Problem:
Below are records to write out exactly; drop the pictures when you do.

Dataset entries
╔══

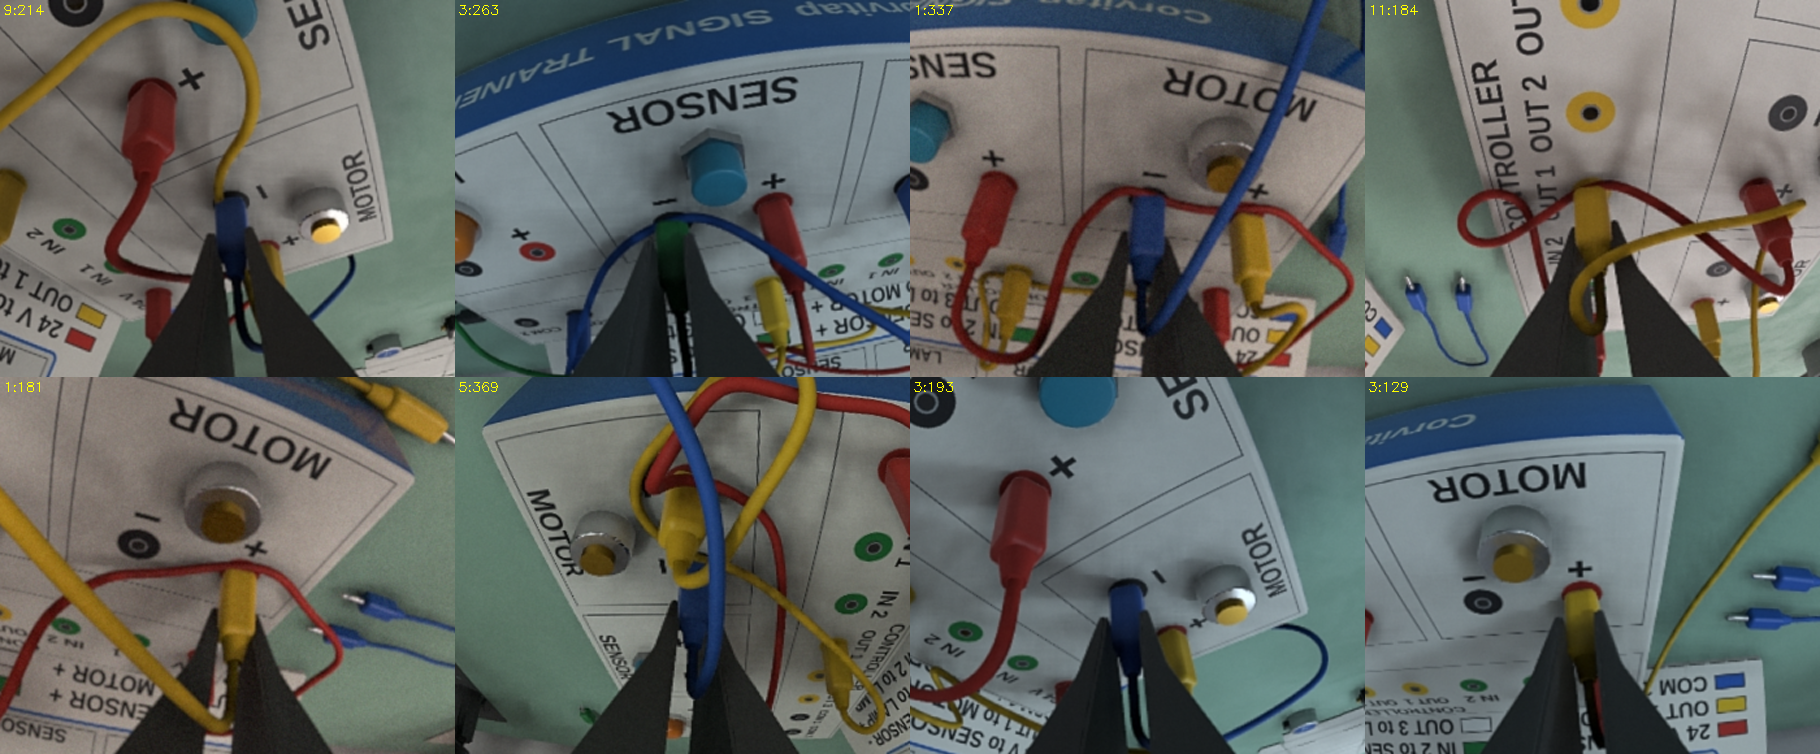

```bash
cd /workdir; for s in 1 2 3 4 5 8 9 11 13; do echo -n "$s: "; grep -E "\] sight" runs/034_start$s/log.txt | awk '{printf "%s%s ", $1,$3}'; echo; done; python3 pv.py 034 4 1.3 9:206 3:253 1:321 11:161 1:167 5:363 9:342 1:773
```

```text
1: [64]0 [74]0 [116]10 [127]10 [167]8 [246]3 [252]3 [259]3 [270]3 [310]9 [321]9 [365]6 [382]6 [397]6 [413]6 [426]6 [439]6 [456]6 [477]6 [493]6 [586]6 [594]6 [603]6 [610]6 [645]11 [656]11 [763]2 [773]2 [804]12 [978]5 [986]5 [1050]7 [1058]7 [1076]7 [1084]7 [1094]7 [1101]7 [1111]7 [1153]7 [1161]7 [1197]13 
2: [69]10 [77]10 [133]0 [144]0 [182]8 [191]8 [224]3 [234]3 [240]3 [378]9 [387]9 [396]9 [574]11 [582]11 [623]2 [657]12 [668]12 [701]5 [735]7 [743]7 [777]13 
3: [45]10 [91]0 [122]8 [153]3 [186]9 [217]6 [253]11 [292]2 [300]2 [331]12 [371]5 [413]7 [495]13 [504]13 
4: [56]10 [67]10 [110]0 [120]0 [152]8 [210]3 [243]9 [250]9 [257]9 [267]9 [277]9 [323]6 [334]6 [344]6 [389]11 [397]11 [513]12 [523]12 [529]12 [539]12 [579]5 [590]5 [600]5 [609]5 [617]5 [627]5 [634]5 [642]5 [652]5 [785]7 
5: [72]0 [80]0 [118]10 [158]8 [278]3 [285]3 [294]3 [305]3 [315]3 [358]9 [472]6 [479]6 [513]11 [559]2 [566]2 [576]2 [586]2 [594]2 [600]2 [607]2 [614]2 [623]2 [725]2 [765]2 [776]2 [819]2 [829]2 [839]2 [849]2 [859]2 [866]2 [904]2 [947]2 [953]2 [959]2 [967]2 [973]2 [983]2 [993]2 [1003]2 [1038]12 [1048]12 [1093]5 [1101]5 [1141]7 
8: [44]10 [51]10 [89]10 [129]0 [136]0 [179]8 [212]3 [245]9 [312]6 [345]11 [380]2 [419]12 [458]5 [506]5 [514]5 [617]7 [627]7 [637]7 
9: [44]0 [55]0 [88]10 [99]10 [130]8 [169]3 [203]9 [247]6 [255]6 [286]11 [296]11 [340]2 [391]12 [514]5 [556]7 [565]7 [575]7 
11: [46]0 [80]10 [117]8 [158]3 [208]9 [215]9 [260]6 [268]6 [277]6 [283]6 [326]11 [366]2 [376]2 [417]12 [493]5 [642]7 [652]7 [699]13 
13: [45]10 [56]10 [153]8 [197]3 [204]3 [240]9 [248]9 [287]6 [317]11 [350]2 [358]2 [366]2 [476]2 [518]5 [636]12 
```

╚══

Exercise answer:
```bash
cd /workdir; for s in 1 2 3 4 5 8 9 11 13; do echo -n "$s: "; grep -E "\] sight" runs/034_start$s/log.txt | awk '{printf "%s%s ", $1,$3}'; echo; done; python3 pv.py 034 4 1.3 9:206 3:253 1:321 11:161 1:167 5:363 9:342 1:773
```

```text
1: [64]0 [74]0 [116]10 [127]10 [167]8 [246]3 [252]3 [259]3 [270]3 [310]9 [321]9 [365]6 [382]6 [397]6 [413]6 [426]6 [439]6 [456]6 [477]6 [493]6 [586]6 [594]6 [603]6 [610]6 [645]11 [656]11 [763]2 [773]2 [804]12 [978]5 [986]5 [1050]7 [1058]7 [1076]7 [1084]7 [1094]7 [1101]7 [1111]7 [1153]7 [1161]7 [1197]13 
2: [69]10 [77]10 [133]0 [144]0 [182]8 [191]8 [224]3 [234]3 [240]3 [378]9 [387]9 [396]9 [574]11 [582]11 [623]2 [657]12 [668]12 [701]5 [735]7 [743]7 [777]13 
3: [45]10 [91]0 [122]8 [153]3 [186]9 [217]6 [253]11 [292]2 [300]2 [331]12 [371]5 [413]7 [495]13 [504]13 
4: [56]10 [67]10 [110]0 [120]0 [152]8 [210]3 [243]9 [250]9 [257]9 [267]9 [277]9 [323]6 [334]6 [344]6 [389]11 [397]11 [513]12 [523]12 [529]12 [539]12 [579]5 [590]5 [600]5 [609]5 [617]5 [627]5 [634]5 [642]5 [652]5 [785]7 
5: [72]0 [80]0 [118]10 [158]8 [278]3 [285]3 [294]3 [305]3 [315]3 [358]9 [472]6 [479]6 [513]11 [559]2 [566]2 [576]2 [586]2 [594]2 [600]2 [607]2 [614]2 [623]2 [725]2 [765]2 [776]2 [819]2 [829]2 [839]2 [849]2 [859]2 [866]2 [904]2 [947]2 [953]2 [959]2 [967]2 [973]2 [983]2 [993]2 [1003]2 [1038]12 [1048]12 [1093]5 [1101]5 [1141]7 
8: [44]10 [51]10 [89]10 [129]0 [136]0 [179]8 [212]3 [245]9 [312]6 [345]11 [380]2 [419]12 [458]5 [506]5 [514]5 [617]7 [627]7 [637]7 
9: [44]0 [55]0 [88]10 [99]10 [130]8 [169]3 [203]9 [247]6 [255]6 [286]11 [296]11 [340]2 [391]12 [514]5 [556]7 [565]7 [575]7 
11: [46]0 [80]10 [117]8 [158]3 [208]9 [215]9 [260]6 [268]6 [277]6 [283]6 [326]11 [366]2 [376]2 [417]12 [493]5 [642]7 [652]7 [699]13 
13: [45]10 [56]10 [153]8 [197]3 [204]3 [240]9 [248]9 [287]6 [317]11 [350]2 [358]2 [366]2 [476]2 [518]5 [636]12 
```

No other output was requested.